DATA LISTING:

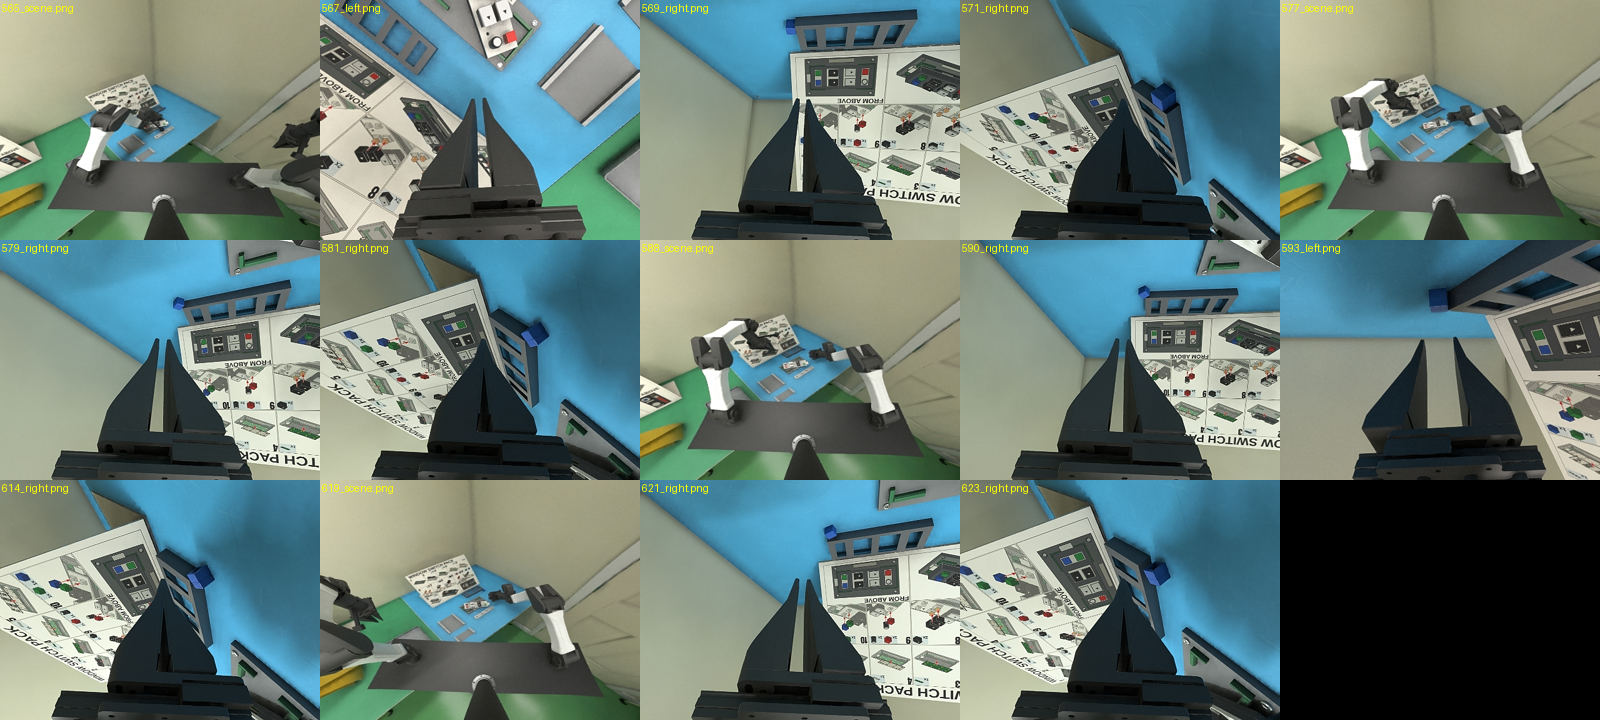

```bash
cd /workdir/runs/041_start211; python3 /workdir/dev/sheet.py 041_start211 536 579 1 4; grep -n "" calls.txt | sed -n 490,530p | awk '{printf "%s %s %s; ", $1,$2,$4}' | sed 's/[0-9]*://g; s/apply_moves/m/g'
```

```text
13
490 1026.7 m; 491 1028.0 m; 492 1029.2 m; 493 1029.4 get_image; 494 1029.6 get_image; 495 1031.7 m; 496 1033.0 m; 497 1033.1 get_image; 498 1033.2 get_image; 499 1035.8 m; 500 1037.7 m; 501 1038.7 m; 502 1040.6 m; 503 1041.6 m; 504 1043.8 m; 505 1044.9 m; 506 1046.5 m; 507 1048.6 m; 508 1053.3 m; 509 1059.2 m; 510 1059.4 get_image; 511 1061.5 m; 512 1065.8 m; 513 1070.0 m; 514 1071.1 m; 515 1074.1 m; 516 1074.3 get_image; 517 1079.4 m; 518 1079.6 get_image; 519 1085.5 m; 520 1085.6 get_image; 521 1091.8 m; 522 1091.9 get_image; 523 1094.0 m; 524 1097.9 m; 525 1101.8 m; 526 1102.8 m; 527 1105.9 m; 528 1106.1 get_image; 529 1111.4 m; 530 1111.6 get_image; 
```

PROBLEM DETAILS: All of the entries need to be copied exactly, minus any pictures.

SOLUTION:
```bash
cd /workdir/runs/041_start211; python3 /workdir/dev/sheet.py 041_start211 536 579 1 4; grep -n "" calls.txt | sed -n 490,530p | awk '{printf "%s %s %s; ", $1,$2,$4}' | sed 's/[0-9]*://g; s/apply_moves/m/g'
```

```text
13
490 1026.7 m; 491 1028.0 m; 492 1029.2 m; 493 1029.4 get_image; 494 1029.6 get_image; 495 1031.7 m; 496 1033.0 m; 497 1033.1 get_image; 498 1033.2 get_image; 499 1035.8 m; 500 1037.7 m; 501 1038.7 m; 502 1040.6 m; 503 1041.6 m; 504 1043.8 m; 505 1044.9 m; 506 1046.5 m; 507 1048.6 m; 508 1053.3 m; 509 1059.2 m; 510 1059.4 get_image; 511 1061.5 m; 512 1065.8 m; 513 1070.0 m; 514 1071.1 m; 515 1074.1 m; 516 1074.3 get_image; 517 1079.4 m; 518 1079.6 get_image; 519 1085.5 m; 520 1085.6 get_image; 521 1091.8 m; 522 1091.9 get_image; 523 1094.0 m; 524 1097.9 m; 525 1101.8 m; 526 1102.8 m; 527 1105.9 m; 528 1106.1 get_image; 529 1111.4 m; 530 1111.6 get_image; 
```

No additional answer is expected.